Prosecutors: Reality Winner Faces ‘Longest’ Sentence Ever Imposed For Media Leak

Reality Winner, NSA
by Chuck Ross

 

Former National Security Agency contractor Reality Winner’s 63-month prison sentence will be the “longest” ever served by a federal employee in a case involving leaks to the media, prosecutors said Tuesday.

Winner, who worked for an NSA contractor based in Augusta, Georgia, pleaded guilty in June to transmitting secret government documents to the media in 2017. She faces sentencing August 23.

Prosecutors said in a court filing Tuesday that Winner’s sentence is the “longest” imposed in a media leak case.

Daily Caller News Foundation“The government advises the Court that despite the agreed-upon sentence being below the applicable guidelines range, it would be the longest sentence served by a federal defendant for an unauthorized disclosure to the media,” prosecutors said in the filing, according to The Associated Press.

Winner, 26, acknowledged stealing and leaking NSA documents to The Intercept, a news website, about Russian cyber attacks against election officials throughout the U.S.

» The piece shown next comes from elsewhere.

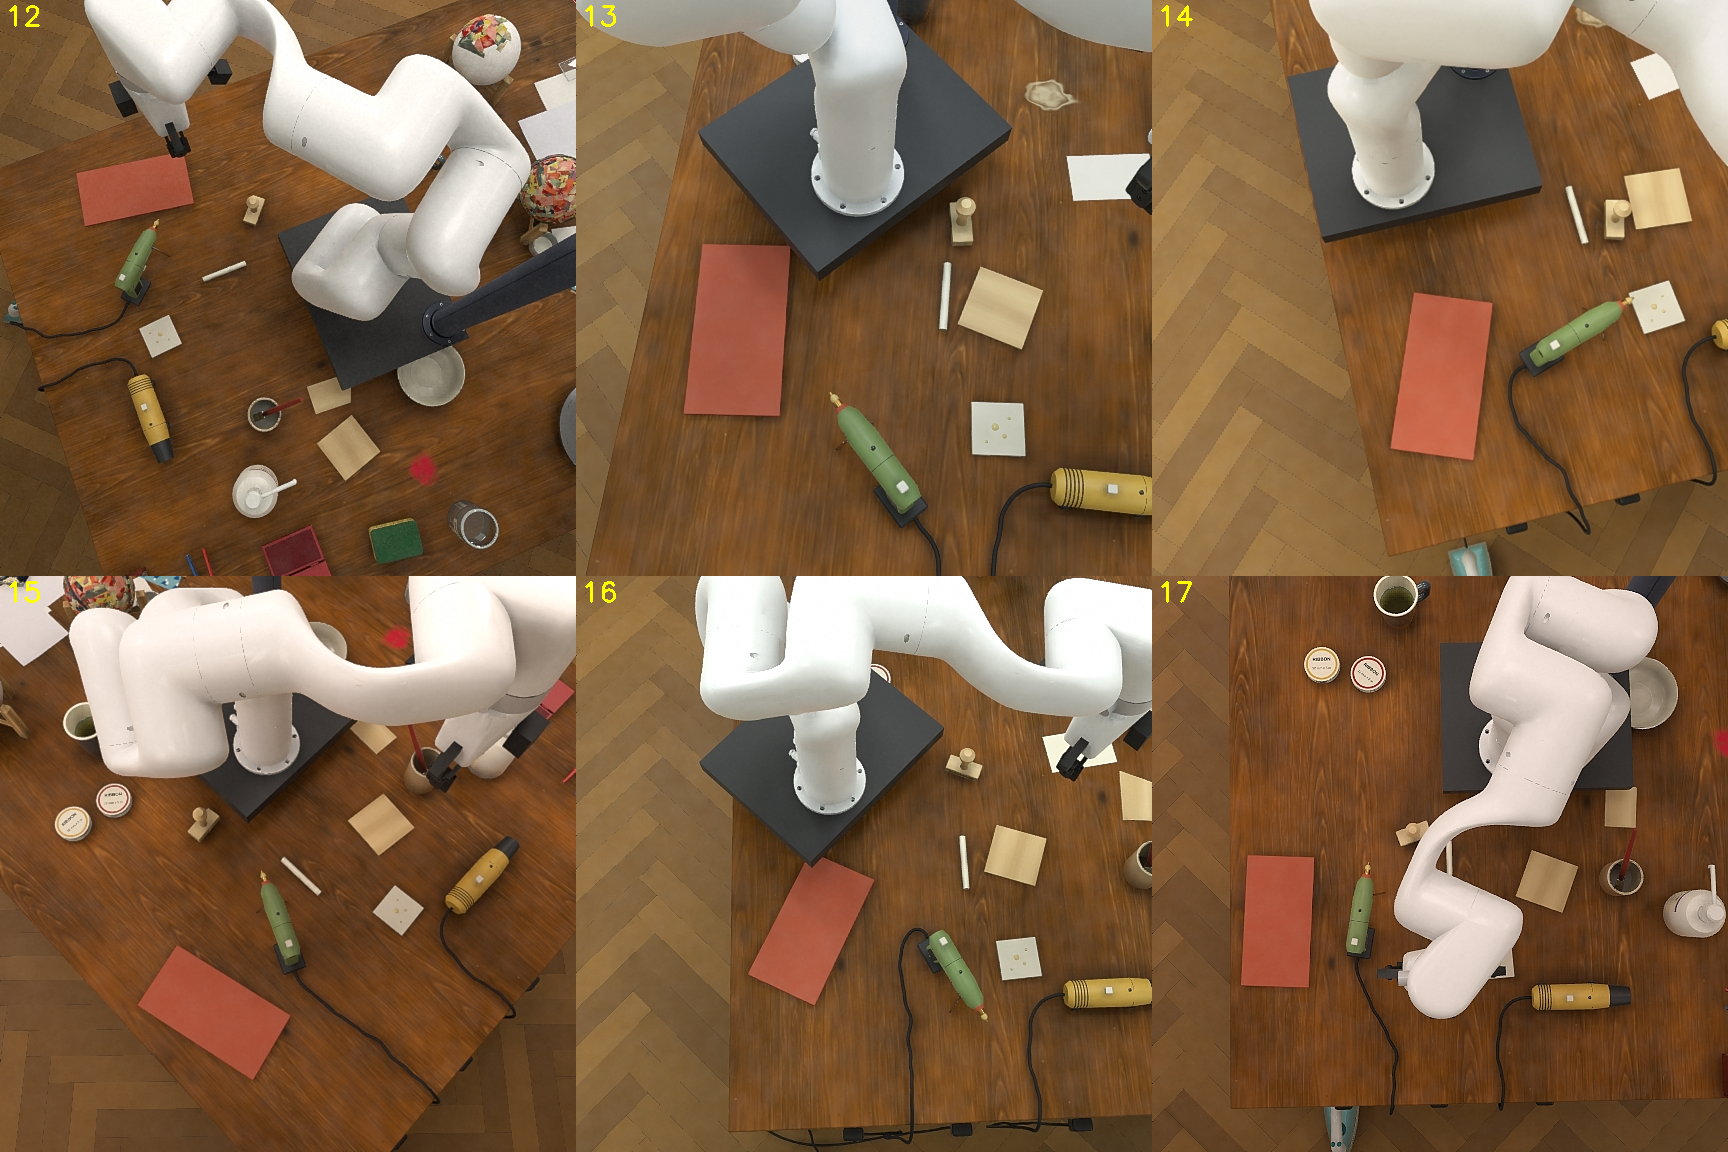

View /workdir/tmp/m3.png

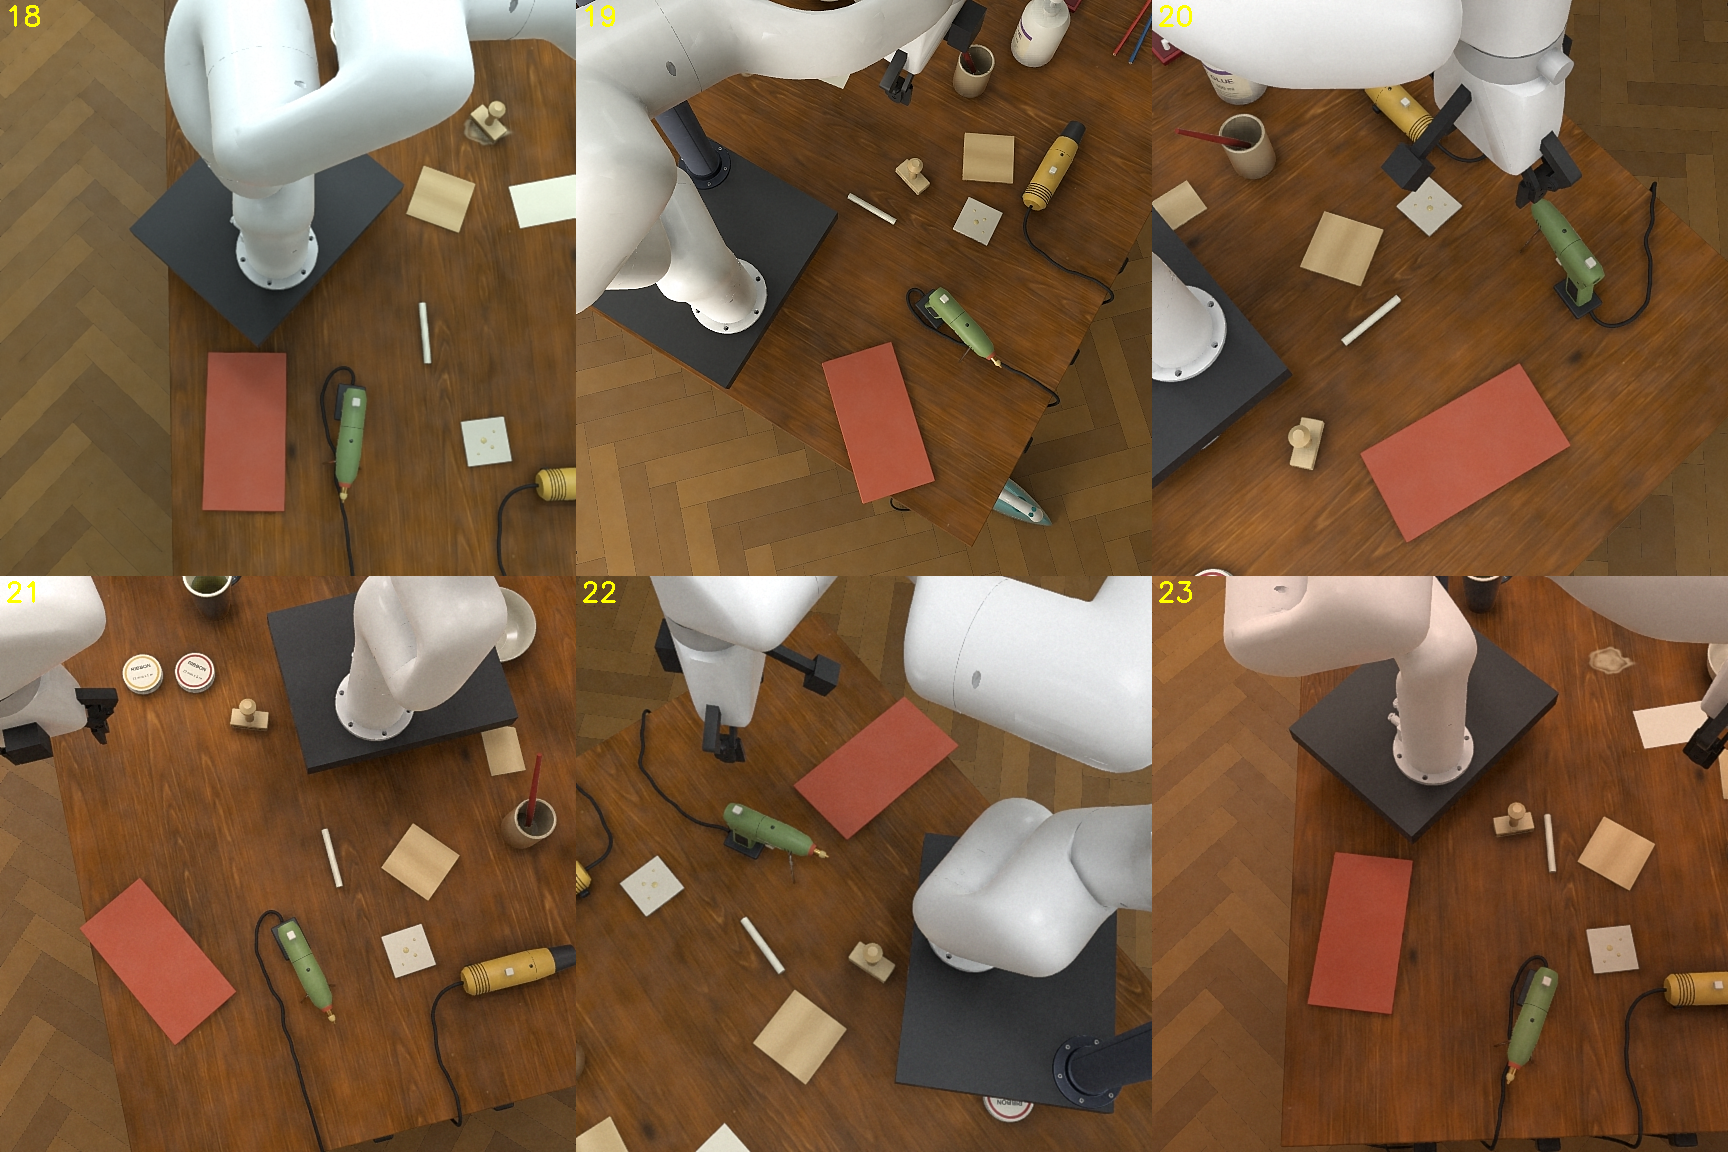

Winner was arrested June 3, 2017. The Intercept published the stolen documents two days later. Winner was caught after a reporter at The Intercept contacted the NSA to verify the documents, which were visibly creased because Winner snuck them out of her office in her pantyhose.

Winner, whose social media footprint showed that she opposed Trump and supported Bernie Sanders, initially lied to FBI agents during her first interview about the pilfered documents. Winner also told the agents that she felt triggered by Fox News being on at her workplace.

In their court filing, prosecutors noted other high-profile cases involving government leaks to the media.

Jeffrey Sterling, a former CIA officer, was sentenced to three-and-a-half years in prison in 2015 for leaking information about a covert mission to derail Iran’s nuclear program. Another CIA officer, John Kirakou, was sentenced to two-and-a-half years in prison in 2013 after he leaked the identity of a covert officer to a journalist.

According to The AP, prosecutors acknowledged that they hoped to avoid trial in Winner’s case so as not to disclose intelligence gathered by the NSA.